Le 3 mai dernier, l’OPEP+, qui représente 40% de l’offre mondiale de brut, a annoncé une augmentation de sa production de 411 000 barils par jour (bpj) à compter du mois de juin, soit trois fois plus que ce qu’anticipaient les analystes. Cette hausse équivaut à 0,4 % de la demande mondiale. Sans surprise, l’annonce a provoqué une baisse du cours du pétrole. Le baril est brièvement passé sous la barre des 60 dollars, frôlant ses plus bas niveaux depuis quatre ans. L’OPEP+ a justifié cette décision par des « fondamentaux de marché sains ». Une explication que les analystes jugent peu crédible.
Face aux tensions commerciales récentes, source de ralentissement de la croissance mondiale, l’Agence internationale de l’énergie (AIE) a abaissé de 400 000 bpj sa prévision de demande mondiale pour la fin 2025. Par ailleurs, plusieurs producteurs non-membres de l’OPEP+, notamment les États-Unis, augmentent leur production. Avant même l’annonce du 3 mai, les prix du brut avaient déjà reculé de 25 % depuis la mi-janvier.
Conjuguer prix bas et volumes faibles est intenable pour de nombreux pays
Depuis 2016, l’OPEP+ applique des quotas stricts pour soutenir les prix. La production du groupe avait ainsi été réduite de près de 6 millions de barils par jour. En décembre dernier, l’organisation avait annoncé une diminution progressive de ces restrictions, à raison de 122 000 bpj par mois à compter d’avril. Pourtant, le cartel a désormais décidé de relever sa production de 411 000 bpj, décision confirmée pour le mois de juin. Les pays membres peuvent supporter des volumes faibles si les prix sont élevés, ou des volumes élevés si les prix sont bas. En revanche, conjuguer prix bas et volumes faibles est économiquement intenable pour de nombreux pays confrontés à des besoins budgétaires élevés.
Le poids du cartel sur les prix mondiaux tend à diminuer.

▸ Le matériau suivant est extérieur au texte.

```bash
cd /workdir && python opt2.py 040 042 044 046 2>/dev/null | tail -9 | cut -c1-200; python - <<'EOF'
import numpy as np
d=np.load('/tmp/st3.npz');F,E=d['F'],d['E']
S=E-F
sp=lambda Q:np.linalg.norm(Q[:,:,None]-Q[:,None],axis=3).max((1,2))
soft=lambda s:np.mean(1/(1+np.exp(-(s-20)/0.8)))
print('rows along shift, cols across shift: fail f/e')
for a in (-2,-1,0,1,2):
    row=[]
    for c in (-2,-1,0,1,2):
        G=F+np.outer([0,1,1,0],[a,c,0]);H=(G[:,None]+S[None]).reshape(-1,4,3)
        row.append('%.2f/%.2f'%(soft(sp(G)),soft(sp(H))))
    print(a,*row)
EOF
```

Une réduction d’un million de barils par jour ne provoque plus qu’une hausse de 4 dollars du baril, contre 10 dollars en 2023 et 20 en 2022. L’OPEP+ estime donc pouvoir accroître sa production sans déclencher un effondrement brutal des cours.
Au-delà des considérations économiques, l’Arabie saoudite, chef de file du groupe, cherche à sanctionner les membres qui ne respectent pas les quotas. L’Irak, le Kazakhstan et les Émirats arabes unis ont dépassé leurs plafonds depuis des mois. Ils ont certes promis des coupes compensatoires, mais Riyad semble avoir perdu patience. Dotée d’un fonds souverain puissant et d’un accès facilité aux marchés obligataires, l’Arabie saoudite estime pouvoir mieux encaisser un choc sur les prix que ses partenaires plus vulnérables. Elle entend punir les tricheurs pour reprendre ensuite la main sur le marché. Cette stratégie a déjà été utilisée, notamment en 1986 et en 2014.
Les tricheurs plieront-ils face à l’Arabie saoudite ?
Pour l’instant, la chute des prix reste limitée : les marchés anticipent une hausse saisonnière de la demande cet été. Mais de nouvelles hausses de production, ou même des signaux en ce sens, pourraient faire chuter les prix sous les 50 dollars le baril. Un tel scénario menacerait la rentabilité du pétrole de schiste américain, fragilisant ainsi un allié stratégique des Saoudiens. Il compromettrait également les équilibres budgétaires russes, rendant plus difficile le financement de l’effort de guerre pour un autre membre de l’OPEP+.
Les tricheurs plieront-ils face à l’Arabie saoudite ? Rien n’est moins sûr. Le 23 avril dernier, Erlan Akkenzhenov, le ministre kazakh de l’Énergie, a déclaré que son pays ferait primer ses intérêts nationaux sur ceux du cartel. Et même en cas de revirement politique, la production kazakhe reste largement entre les mains de compagnies pétrolières internationales, dans un contexte où l’État contrôle peu directement les volumes extraits.
En somme, la partie de poker engagée par Riyad ne fait que commencer. En relevant sa production dans un contexte de demande affaiblie, l’Arabie saoudite ne se contente pas de jouer avec les curseurs du marché : elle impose un rapport de force, à la fois économique et politique, au sein d’un cartel fracturé. Face aux tricheurs, Riyad renoue avec une vieille tactique – provoquer la douleur pour rappeler qui tient la manette. Mais cette stratégie, efficace hier, pourrait s’avérer risquée demain. Car le monde du pétrole a changé : l’influence de l’OPEP+ s’effrite, la transition énergétique s’accélère, et les marges de manœuvre budgétaires s’amenuisent pour les pays du Golfe.